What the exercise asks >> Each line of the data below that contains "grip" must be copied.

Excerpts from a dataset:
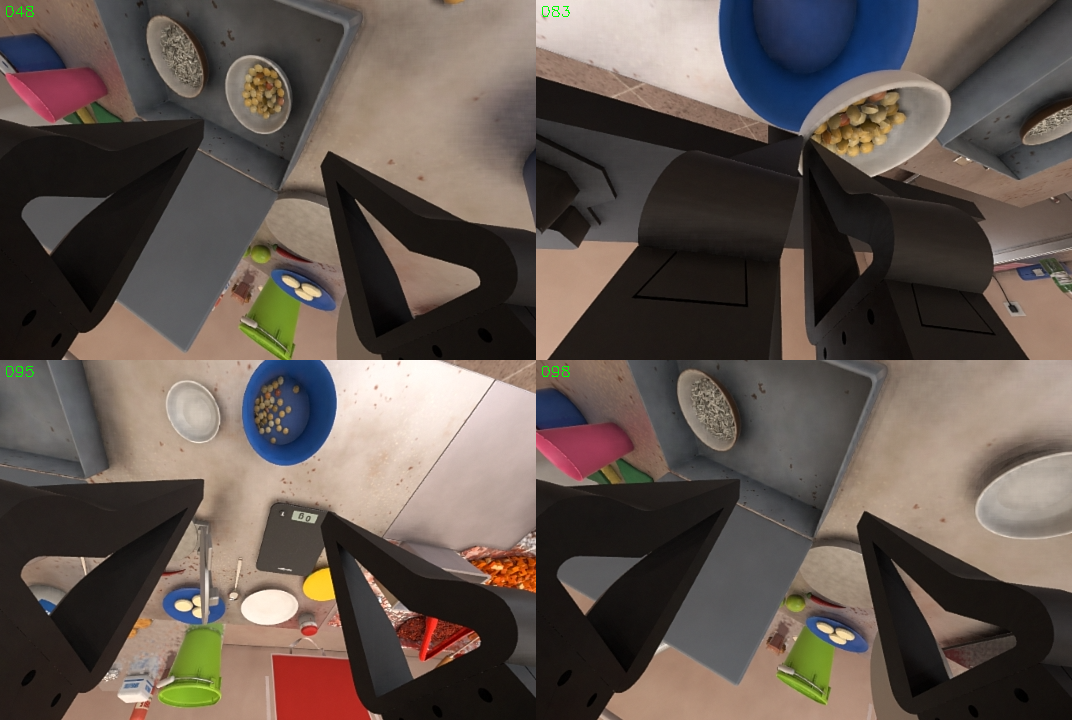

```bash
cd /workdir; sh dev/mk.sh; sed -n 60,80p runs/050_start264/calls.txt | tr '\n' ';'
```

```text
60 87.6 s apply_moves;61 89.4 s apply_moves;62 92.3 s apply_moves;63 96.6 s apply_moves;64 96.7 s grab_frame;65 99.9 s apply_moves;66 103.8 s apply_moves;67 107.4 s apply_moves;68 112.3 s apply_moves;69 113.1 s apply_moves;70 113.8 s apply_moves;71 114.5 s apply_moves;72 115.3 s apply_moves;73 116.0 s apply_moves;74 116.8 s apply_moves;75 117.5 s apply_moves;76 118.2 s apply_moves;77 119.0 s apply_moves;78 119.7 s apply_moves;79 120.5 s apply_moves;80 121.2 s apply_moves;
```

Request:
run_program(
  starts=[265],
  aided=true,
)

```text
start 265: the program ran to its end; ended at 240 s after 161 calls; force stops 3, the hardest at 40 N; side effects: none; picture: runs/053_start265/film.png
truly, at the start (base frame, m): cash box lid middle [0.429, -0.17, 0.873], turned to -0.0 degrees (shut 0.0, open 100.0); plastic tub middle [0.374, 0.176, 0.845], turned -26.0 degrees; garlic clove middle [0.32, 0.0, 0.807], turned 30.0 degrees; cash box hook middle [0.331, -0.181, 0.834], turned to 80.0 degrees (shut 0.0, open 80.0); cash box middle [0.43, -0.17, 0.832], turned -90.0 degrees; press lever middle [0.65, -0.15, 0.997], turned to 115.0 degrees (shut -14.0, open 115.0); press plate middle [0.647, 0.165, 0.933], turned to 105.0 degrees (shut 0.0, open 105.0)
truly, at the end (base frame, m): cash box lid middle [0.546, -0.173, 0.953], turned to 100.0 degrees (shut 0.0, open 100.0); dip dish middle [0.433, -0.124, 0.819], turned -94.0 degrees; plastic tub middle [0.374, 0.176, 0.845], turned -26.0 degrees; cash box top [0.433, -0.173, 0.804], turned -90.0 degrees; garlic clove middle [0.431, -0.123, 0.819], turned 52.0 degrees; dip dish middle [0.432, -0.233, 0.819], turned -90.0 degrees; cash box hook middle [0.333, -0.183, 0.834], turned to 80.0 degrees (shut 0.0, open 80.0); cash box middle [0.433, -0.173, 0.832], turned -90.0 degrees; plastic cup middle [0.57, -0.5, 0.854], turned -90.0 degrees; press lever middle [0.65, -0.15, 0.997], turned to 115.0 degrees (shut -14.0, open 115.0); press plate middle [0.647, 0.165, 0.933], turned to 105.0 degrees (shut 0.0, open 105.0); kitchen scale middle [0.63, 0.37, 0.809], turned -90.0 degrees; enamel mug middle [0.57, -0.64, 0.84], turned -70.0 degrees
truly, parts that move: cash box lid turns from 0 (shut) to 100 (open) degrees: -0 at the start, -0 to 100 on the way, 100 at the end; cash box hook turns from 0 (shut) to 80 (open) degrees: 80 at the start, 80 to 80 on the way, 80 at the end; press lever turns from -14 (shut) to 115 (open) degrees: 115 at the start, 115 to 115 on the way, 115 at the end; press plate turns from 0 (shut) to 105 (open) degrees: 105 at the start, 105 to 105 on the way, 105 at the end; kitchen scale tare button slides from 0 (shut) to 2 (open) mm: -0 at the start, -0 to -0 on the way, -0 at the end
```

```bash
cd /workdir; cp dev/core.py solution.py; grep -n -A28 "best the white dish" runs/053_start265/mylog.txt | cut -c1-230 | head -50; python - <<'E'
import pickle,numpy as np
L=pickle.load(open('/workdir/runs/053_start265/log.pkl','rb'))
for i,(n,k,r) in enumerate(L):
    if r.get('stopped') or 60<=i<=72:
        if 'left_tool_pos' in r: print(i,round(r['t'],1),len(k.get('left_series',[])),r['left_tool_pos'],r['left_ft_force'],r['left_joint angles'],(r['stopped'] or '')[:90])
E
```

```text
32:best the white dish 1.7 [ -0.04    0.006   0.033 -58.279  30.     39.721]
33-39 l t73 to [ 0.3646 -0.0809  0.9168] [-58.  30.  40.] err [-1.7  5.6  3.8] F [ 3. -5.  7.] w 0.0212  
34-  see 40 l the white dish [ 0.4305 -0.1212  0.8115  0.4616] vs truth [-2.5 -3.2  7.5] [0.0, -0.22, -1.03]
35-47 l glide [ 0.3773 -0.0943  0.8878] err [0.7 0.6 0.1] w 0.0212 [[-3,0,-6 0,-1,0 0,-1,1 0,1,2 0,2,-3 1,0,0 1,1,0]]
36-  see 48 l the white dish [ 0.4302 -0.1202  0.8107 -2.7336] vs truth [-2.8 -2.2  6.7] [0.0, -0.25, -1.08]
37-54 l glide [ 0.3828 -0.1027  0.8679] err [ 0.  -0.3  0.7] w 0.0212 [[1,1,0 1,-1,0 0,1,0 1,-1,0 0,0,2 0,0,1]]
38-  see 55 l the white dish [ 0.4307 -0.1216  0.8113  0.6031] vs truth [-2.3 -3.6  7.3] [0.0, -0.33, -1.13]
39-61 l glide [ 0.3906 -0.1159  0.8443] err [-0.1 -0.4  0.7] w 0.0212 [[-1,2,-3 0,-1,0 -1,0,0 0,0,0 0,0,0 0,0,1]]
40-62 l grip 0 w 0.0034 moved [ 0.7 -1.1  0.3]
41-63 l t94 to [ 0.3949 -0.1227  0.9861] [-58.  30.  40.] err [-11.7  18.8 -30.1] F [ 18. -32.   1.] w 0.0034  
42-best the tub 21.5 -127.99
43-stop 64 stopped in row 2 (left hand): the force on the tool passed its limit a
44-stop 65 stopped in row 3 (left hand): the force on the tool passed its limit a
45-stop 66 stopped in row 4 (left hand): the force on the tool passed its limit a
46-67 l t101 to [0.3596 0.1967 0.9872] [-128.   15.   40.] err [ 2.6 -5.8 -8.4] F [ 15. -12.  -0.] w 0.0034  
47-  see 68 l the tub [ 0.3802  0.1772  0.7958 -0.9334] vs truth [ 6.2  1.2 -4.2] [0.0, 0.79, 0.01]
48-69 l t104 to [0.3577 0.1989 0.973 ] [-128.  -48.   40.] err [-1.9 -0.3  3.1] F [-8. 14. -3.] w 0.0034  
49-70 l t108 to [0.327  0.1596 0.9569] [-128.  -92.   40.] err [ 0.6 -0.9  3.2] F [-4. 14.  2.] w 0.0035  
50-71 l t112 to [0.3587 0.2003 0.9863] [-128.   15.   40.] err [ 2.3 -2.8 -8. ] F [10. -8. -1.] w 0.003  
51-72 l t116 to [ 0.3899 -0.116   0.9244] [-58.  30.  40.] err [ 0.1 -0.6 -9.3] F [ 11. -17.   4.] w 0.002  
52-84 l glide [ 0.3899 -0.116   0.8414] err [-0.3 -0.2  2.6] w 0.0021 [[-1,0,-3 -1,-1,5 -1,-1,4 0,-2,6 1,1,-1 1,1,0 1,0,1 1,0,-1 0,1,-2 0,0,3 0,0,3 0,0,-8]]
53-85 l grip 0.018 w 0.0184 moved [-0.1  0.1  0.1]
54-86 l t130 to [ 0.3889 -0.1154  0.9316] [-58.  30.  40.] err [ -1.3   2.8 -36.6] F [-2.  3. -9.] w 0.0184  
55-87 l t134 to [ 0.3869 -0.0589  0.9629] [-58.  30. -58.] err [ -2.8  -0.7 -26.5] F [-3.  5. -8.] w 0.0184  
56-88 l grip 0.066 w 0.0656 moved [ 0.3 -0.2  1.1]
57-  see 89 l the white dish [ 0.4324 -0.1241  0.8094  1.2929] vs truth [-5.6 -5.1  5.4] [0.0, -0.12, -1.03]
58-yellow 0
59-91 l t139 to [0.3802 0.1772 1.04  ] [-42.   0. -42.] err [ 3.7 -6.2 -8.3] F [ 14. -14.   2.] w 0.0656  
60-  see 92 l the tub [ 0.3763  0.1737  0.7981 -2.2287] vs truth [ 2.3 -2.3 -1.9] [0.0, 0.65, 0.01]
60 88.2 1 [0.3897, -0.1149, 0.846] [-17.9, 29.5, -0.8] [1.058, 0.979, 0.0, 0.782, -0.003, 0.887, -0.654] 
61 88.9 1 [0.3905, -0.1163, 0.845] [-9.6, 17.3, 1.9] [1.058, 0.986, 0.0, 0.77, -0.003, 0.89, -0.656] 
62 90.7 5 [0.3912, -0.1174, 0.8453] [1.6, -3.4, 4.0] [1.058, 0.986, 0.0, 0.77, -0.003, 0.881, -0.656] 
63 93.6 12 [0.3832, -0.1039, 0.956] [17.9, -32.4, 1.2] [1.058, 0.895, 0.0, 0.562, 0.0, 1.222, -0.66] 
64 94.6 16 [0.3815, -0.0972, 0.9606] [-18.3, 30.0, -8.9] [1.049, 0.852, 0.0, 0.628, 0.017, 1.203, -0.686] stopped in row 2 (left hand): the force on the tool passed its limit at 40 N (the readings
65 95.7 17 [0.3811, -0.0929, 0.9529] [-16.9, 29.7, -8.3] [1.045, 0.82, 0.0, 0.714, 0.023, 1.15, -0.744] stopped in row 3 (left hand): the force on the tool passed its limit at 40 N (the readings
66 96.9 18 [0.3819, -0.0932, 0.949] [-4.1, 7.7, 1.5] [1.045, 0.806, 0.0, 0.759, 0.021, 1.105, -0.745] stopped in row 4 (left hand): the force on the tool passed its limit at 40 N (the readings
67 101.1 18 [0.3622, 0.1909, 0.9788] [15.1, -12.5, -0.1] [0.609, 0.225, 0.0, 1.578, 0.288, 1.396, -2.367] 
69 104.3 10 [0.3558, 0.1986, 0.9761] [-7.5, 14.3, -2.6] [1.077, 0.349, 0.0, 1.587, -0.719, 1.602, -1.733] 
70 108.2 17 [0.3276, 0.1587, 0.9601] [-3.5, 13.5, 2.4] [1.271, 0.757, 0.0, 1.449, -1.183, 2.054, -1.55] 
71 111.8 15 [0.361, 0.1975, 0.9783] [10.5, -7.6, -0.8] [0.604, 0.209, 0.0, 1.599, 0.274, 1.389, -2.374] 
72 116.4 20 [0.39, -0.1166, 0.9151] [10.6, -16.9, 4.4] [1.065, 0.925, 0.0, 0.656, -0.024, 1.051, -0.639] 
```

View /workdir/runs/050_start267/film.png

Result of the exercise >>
40-62 l grip 0 w 0.0034 moved [ 0.7 -1.1  0.3]
53-85 l grip 0.018 w 0.0184 moved [-0.1  0.1  0.1]
56-88 l grip 0.066 w 0.0656 moved [ 0.3 -0.2  1.1]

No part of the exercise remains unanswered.